Janresseger: How Billionaires Bought College Departments, Set Up Think Tanks, Fostered White Nationalism, and Ignored the Evidence to Promote School Vouchers
A new book by Michigan State University professor of education, Josh Cowen, The Privateers: How Billionaires Created A Culture War and Sold School Vouchers, combines academic expertise with Dr.Cowen’s own story of years operating in the trenches of the school voucher wars. On a personal level, Cowen was a Ph.D. candidate in educational program evaluation at the University of Wisconsin when, in 2006, he joined and helped lead a formal evaluation of the nation’s first private school tuition vouchers, established in Milwaukee in 1990. Throughout his eighteen year career, Cowen has found himself surrounded by the promoters of school voucher programs and exposed to the ways they have distracted from and evaded the consequences of formal program evaluation. The formal evaluation Cowen and colleagues conducted of the Milwaukee Voucher Program concluded, “that no academic difference between voucher users and public school students were attributable to the voucher program over the years we studied it.” (p. 74)
After eighteen years as an investigator, here are Cowen’s overall conclusions from his own and others’ research on private school tuition vouchers:
- “Today’s voucher programs primarily support students who were never in public school…
- The larger and more recent the voucher program is, the worse the academic results…
- Financially distressed private schools explain negative student results…
- The most vulnerable kids suffer high voucher turnover—or are pushed out of voucher schools…
- Oversight improves voucher performance…
- Parents looking for academic quality struggle to find room in private schools…
- Voucher-induced competition raises public school outcomes somewhat—but the evidence for directly funding vulnerable (public) schools is stronger instead.” (pp. 5-9)

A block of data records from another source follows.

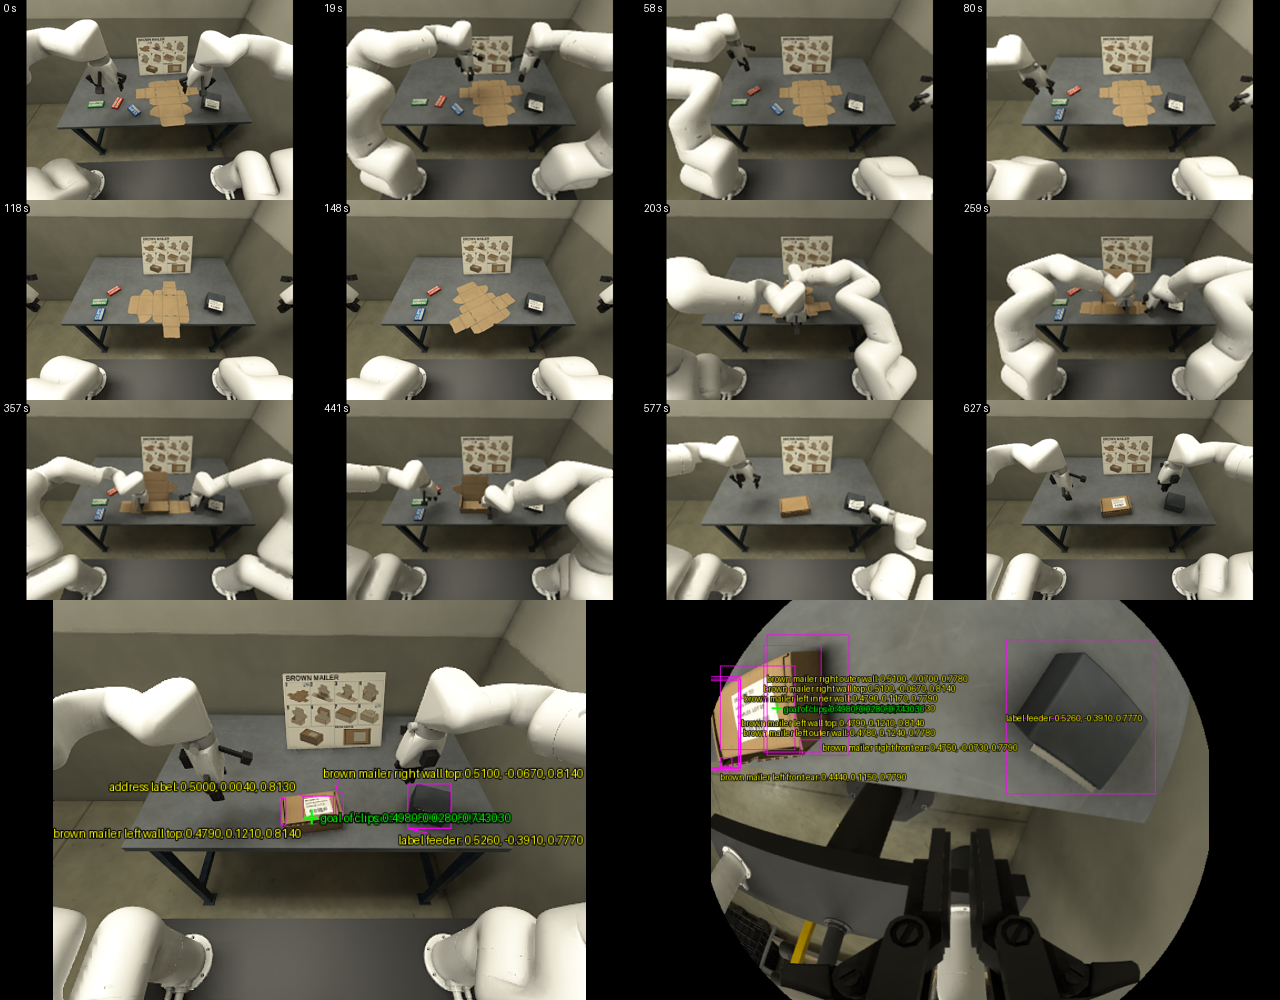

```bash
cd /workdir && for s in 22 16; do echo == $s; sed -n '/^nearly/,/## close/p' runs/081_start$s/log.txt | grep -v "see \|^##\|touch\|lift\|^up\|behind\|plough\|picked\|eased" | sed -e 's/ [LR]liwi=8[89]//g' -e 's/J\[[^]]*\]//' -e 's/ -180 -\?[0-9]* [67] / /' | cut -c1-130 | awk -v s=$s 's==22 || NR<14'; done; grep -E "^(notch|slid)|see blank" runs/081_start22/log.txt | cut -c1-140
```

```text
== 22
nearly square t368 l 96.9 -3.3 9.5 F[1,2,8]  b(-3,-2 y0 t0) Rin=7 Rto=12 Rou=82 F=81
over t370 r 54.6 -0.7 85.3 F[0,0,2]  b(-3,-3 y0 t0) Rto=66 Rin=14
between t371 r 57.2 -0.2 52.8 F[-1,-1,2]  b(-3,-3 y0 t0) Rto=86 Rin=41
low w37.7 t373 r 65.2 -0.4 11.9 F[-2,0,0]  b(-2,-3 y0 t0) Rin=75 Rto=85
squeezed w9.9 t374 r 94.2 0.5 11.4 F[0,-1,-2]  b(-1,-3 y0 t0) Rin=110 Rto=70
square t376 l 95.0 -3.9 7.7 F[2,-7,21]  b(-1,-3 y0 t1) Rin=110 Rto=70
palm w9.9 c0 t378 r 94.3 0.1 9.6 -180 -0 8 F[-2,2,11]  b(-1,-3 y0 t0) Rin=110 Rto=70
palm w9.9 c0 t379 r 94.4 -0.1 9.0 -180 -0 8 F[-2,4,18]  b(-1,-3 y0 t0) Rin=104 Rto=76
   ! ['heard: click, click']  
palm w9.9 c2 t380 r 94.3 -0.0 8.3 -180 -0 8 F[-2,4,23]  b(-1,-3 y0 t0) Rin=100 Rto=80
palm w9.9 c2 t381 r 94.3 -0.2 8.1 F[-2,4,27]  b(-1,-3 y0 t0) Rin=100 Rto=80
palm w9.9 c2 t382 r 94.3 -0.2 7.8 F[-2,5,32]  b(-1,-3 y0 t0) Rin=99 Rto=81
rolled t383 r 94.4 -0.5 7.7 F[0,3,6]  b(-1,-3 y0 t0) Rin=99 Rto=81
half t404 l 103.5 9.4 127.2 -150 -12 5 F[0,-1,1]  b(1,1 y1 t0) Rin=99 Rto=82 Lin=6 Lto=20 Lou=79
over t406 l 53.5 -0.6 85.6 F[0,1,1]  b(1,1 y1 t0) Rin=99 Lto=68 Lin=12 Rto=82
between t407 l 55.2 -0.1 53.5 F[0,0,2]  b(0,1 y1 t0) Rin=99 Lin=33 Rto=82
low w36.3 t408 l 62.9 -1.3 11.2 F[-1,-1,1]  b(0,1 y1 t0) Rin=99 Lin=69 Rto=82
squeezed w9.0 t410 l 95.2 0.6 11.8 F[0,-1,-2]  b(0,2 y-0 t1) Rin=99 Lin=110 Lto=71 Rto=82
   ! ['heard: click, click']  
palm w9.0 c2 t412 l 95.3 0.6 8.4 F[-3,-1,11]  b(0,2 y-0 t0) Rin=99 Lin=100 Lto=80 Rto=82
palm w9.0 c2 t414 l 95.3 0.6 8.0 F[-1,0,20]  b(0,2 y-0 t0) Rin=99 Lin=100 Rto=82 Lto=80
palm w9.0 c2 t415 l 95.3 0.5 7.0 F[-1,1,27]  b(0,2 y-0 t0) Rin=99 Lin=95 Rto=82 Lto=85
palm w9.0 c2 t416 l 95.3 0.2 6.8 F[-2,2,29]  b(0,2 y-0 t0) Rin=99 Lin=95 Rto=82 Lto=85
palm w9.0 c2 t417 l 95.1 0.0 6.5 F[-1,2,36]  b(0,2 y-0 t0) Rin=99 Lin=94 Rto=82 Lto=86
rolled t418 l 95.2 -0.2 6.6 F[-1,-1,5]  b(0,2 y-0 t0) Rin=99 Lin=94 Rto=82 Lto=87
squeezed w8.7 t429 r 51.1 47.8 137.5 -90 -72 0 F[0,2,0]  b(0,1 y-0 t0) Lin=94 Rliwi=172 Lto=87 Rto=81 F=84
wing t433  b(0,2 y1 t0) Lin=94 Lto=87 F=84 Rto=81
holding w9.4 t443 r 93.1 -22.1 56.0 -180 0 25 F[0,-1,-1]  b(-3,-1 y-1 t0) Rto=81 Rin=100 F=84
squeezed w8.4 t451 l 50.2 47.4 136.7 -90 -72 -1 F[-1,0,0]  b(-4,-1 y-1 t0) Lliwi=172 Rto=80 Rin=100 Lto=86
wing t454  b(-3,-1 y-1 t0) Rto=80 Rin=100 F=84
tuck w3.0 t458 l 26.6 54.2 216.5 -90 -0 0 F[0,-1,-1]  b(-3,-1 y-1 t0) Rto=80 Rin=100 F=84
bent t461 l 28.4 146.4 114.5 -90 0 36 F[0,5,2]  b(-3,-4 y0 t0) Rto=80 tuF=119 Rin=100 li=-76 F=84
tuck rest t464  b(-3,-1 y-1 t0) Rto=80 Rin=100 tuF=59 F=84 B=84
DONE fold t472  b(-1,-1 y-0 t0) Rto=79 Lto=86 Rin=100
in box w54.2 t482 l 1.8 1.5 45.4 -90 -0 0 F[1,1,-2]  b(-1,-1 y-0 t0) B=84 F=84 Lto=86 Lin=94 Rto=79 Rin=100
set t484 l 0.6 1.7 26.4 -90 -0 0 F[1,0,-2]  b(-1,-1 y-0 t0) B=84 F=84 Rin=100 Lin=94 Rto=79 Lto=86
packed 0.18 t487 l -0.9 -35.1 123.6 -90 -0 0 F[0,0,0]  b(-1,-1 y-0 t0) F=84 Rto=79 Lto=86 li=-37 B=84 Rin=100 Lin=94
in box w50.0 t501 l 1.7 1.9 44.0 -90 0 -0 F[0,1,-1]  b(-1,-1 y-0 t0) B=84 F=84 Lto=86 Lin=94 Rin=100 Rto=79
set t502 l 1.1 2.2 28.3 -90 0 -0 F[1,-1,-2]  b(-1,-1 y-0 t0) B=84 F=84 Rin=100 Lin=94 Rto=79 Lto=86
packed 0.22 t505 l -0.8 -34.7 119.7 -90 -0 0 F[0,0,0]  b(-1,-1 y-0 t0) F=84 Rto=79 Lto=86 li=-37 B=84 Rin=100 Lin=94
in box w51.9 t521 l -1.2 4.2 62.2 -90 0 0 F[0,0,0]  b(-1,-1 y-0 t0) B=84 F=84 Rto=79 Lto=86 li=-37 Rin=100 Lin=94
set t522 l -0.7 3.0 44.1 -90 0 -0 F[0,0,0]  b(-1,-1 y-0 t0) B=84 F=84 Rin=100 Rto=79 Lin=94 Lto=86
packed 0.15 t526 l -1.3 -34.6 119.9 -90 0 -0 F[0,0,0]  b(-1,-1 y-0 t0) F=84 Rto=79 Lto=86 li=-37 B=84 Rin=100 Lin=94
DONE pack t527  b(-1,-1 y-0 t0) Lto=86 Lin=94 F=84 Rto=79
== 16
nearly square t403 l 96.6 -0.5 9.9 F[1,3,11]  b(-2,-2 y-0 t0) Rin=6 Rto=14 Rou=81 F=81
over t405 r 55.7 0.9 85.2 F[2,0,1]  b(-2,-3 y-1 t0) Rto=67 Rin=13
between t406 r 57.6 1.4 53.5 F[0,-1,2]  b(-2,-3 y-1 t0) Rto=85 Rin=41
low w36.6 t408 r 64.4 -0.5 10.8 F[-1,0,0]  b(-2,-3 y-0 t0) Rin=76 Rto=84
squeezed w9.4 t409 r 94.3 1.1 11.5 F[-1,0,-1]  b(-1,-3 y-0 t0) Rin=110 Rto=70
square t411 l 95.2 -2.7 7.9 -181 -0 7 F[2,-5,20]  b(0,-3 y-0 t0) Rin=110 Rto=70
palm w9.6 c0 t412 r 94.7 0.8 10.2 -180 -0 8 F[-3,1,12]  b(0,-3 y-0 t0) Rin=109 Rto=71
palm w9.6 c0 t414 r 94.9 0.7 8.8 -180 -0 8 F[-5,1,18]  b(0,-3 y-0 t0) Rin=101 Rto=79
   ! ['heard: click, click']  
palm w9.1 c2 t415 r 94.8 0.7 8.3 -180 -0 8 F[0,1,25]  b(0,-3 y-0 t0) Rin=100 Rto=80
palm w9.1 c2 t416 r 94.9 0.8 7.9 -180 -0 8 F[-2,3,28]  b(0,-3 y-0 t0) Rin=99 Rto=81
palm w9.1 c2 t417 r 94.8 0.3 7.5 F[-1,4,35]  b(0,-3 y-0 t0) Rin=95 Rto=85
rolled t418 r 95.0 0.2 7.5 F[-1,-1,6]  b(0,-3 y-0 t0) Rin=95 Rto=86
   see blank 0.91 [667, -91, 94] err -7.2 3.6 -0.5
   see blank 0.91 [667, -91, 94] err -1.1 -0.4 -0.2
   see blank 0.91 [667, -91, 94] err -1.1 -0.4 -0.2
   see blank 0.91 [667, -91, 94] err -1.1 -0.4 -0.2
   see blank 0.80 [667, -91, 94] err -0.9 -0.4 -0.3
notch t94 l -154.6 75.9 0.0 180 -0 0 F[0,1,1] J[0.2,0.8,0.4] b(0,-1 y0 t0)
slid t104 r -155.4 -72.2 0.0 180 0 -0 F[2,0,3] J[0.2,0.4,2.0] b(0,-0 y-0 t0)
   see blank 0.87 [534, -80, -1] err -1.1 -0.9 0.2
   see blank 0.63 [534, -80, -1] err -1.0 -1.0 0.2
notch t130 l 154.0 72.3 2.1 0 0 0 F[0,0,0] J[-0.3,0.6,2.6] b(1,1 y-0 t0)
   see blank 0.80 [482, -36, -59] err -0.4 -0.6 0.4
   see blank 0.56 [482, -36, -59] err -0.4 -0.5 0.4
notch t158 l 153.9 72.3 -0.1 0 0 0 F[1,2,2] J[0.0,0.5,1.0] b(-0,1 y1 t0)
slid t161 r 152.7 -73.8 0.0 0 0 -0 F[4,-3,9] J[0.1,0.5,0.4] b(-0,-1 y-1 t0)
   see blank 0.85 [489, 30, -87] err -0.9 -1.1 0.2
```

As a Ph.D-qualified program evaluator, Cowen expected that when particular policies and programs were demonstrated not to meet their goals, people would pay attention and politicians would seek more effective policies. What shocked Cowen and forced him to begin speaking out has been a series of evaluations of state voucher programs that showed vouchers to harm students academically. After his team discovered that vouchers had no discernible positive effect on students’ academic outcomes in the Milwaukee evaluation, a decade later, there followed four disastrous evaluations of students’ academic outcomes when they left public schools and accepted vouchers—in Louisiana, in 2013; in Washington, D.C. in 2017 and 2018; in Indiana in 2017; and in Ohio in 2016. These were larger programs, not the small experimental programs launched in the 1990s.
Those of us who opposed the Milwaukee and Cleveland voucher programs back in the 1990s were certainly aware of the primary funder of the effort in Milwaukee, the Lynde and Harry Bradley Foundation, and of the Institute for Justice, its preferred legal team to defend vouchers in the courts. Cowen shows that these organizations haven’t gone away, and have been joined by myriad investors, think tanks and legal firms, including The Milton and Rose D. Friedman Foundation (today called EdChoice), the Cato Institute (formerly the Charles Koch Foundation), the American Federation for Children, and the Heritage Foundation and its Project 2025. While the original Milwaukee vouchers were being debated by the Wisconsin Legislature, the Bradley Foundation joined the Olin Foundation to underwrite the publication of one of the first big voucher-justification books, John Chubb and Terry Moe’s Politics, Markets and America’s Schools.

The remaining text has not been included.